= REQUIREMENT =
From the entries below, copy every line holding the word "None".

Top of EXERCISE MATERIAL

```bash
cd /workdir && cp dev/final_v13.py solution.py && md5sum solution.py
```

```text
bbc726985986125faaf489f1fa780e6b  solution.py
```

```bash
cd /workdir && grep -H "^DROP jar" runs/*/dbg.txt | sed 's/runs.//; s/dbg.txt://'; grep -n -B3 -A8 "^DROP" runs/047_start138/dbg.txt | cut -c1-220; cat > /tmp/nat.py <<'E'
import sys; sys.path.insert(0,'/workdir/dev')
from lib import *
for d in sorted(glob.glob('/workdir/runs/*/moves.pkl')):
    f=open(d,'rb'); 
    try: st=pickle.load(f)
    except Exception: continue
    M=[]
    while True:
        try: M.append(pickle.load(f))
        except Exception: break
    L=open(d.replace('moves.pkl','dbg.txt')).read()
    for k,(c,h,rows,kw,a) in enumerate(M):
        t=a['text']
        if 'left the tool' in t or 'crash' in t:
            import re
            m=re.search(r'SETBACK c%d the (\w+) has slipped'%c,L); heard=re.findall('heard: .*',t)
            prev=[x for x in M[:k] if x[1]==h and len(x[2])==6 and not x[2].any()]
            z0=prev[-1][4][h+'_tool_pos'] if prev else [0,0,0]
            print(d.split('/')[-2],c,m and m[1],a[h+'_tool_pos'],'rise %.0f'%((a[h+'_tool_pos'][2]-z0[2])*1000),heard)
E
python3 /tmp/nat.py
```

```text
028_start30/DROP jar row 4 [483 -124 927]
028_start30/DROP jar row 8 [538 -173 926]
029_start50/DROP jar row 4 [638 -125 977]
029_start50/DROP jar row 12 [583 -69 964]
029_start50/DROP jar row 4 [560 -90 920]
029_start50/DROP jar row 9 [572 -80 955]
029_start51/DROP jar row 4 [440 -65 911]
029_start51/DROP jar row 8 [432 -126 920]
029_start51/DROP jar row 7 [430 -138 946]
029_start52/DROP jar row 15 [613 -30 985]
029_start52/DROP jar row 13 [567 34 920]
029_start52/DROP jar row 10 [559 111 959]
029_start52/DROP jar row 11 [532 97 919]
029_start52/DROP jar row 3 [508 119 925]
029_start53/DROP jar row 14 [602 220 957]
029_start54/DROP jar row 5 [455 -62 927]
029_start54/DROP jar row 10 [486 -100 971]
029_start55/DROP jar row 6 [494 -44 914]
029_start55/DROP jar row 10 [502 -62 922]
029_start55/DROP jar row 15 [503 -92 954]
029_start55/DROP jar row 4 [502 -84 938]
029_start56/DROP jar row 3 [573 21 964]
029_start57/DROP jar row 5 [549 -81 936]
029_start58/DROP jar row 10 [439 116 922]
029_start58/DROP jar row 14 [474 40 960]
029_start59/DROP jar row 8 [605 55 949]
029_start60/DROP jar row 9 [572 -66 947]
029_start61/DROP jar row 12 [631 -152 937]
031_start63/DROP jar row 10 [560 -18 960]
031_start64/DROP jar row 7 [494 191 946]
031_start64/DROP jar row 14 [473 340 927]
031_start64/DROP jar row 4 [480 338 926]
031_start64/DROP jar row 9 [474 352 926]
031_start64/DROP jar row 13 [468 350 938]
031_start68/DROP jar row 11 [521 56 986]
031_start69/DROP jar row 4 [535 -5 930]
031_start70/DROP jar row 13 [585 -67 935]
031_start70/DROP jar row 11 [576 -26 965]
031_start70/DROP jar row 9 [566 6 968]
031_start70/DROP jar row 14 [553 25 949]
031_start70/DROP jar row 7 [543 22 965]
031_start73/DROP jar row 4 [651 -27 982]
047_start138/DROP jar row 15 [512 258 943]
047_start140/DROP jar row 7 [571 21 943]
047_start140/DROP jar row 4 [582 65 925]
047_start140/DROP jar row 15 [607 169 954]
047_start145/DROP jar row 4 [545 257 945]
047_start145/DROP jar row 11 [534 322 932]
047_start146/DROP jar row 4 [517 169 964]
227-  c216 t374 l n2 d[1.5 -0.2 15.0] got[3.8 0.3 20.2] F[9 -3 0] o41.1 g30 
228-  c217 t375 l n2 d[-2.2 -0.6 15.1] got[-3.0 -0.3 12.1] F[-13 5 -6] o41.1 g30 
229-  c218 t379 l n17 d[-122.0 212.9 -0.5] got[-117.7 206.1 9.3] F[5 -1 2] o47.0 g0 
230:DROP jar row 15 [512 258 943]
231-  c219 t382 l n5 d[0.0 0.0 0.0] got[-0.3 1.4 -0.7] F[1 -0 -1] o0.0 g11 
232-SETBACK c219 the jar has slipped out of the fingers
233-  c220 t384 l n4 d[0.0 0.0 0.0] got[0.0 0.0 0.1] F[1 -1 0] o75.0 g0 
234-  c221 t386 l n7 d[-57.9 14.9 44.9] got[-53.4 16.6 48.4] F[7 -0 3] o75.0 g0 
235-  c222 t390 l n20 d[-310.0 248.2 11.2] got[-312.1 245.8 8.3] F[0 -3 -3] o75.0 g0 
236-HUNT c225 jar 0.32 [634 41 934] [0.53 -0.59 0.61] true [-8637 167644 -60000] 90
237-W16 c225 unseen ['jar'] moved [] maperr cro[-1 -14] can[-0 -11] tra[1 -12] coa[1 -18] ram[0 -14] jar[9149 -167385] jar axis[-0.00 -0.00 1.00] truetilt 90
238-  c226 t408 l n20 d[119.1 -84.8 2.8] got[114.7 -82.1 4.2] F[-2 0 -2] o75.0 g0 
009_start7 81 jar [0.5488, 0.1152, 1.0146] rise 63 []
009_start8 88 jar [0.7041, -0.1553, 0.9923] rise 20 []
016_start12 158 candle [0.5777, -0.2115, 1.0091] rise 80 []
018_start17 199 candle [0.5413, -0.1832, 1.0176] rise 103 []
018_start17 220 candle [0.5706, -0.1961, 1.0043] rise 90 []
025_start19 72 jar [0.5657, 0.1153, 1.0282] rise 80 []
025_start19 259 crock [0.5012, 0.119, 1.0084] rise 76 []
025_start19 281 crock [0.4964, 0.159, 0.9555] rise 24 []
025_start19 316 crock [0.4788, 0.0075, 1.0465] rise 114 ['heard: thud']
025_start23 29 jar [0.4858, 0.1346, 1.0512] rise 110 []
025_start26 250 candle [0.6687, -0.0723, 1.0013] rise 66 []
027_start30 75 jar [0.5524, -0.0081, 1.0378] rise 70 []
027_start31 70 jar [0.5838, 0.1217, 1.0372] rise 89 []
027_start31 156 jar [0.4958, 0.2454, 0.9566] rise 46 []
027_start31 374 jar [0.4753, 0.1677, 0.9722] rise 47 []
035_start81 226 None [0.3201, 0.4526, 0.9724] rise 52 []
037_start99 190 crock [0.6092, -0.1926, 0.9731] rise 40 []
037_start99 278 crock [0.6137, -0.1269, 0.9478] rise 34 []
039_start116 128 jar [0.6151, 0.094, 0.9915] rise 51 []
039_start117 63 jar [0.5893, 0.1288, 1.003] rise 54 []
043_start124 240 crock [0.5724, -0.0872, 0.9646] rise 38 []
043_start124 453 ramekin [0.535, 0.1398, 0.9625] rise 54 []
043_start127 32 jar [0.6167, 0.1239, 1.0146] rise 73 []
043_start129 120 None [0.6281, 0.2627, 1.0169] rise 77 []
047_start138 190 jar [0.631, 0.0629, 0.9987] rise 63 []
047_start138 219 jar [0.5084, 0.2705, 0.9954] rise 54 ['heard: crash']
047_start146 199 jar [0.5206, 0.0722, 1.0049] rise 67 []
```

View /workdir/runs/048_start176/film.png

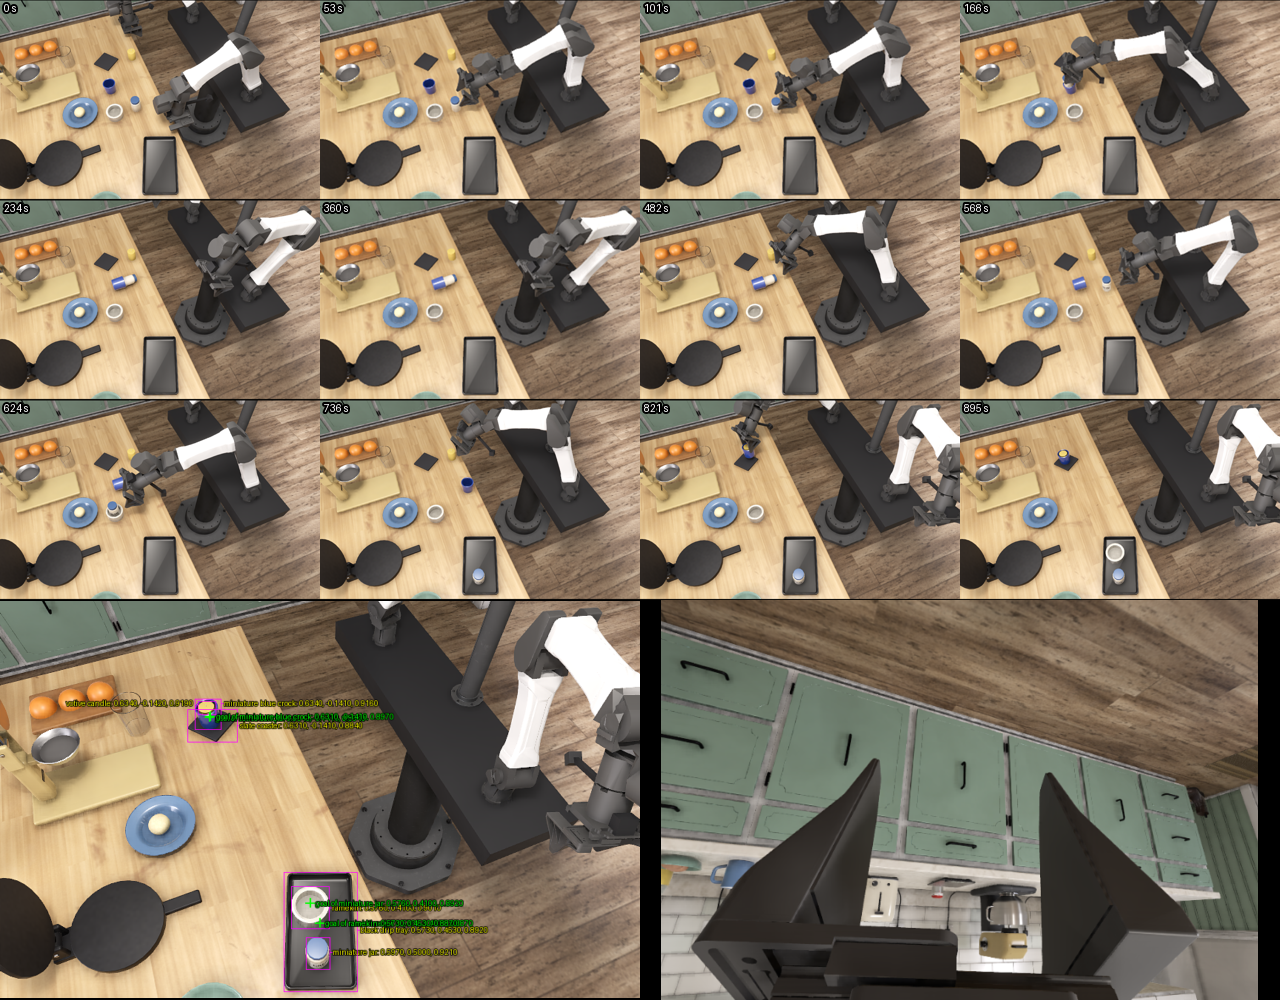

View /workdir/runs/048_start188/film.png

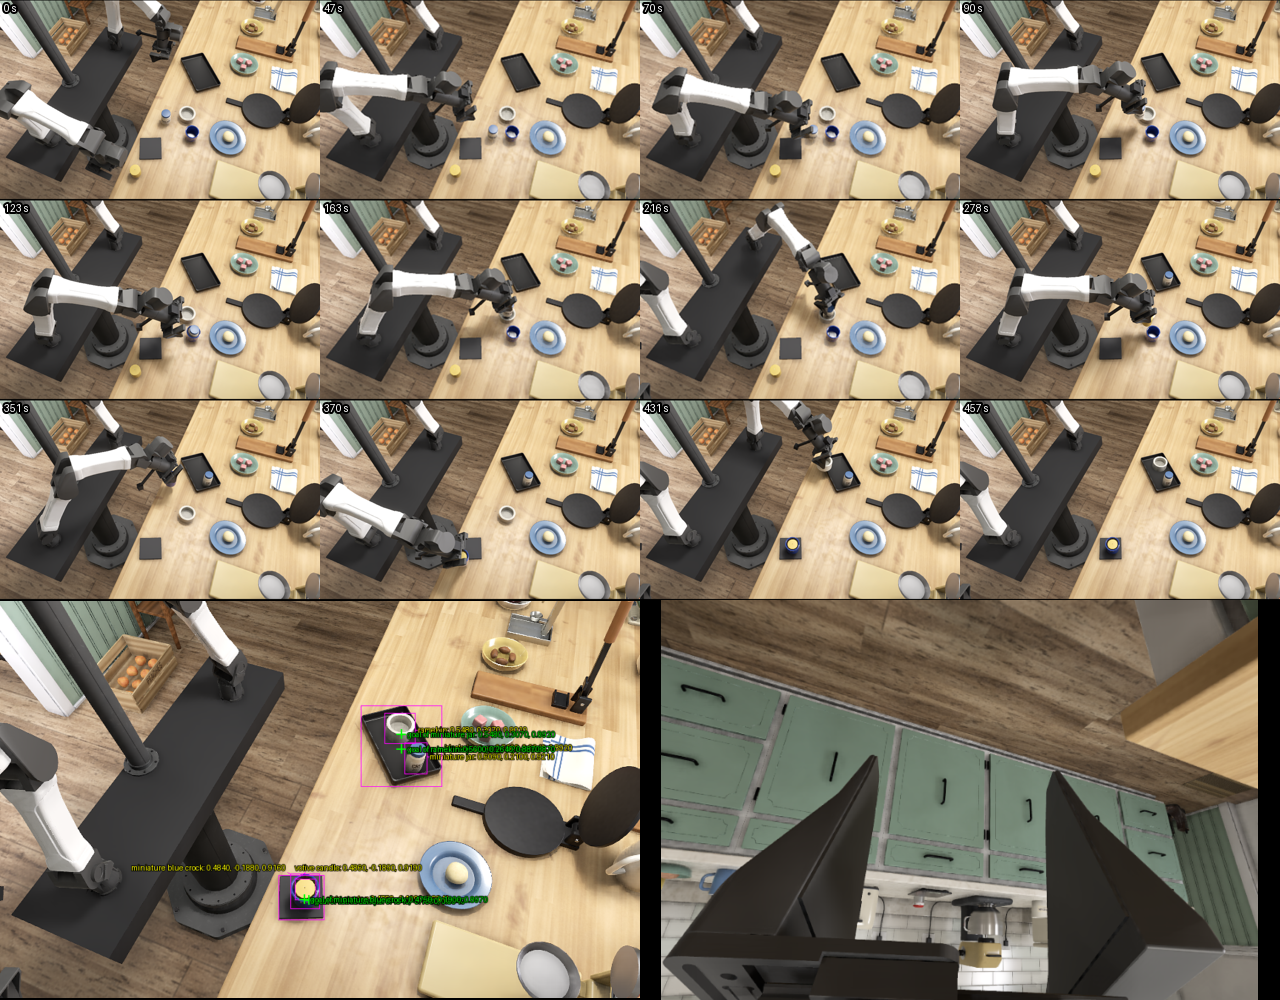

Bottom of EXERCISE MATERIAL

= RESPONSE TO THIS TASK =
035_start81 226 None [0.3201, 0.4526, 0.9724] rise 52 []
043_start129 120 None [0.6281, 0.2627, 1.0169] rise 77 []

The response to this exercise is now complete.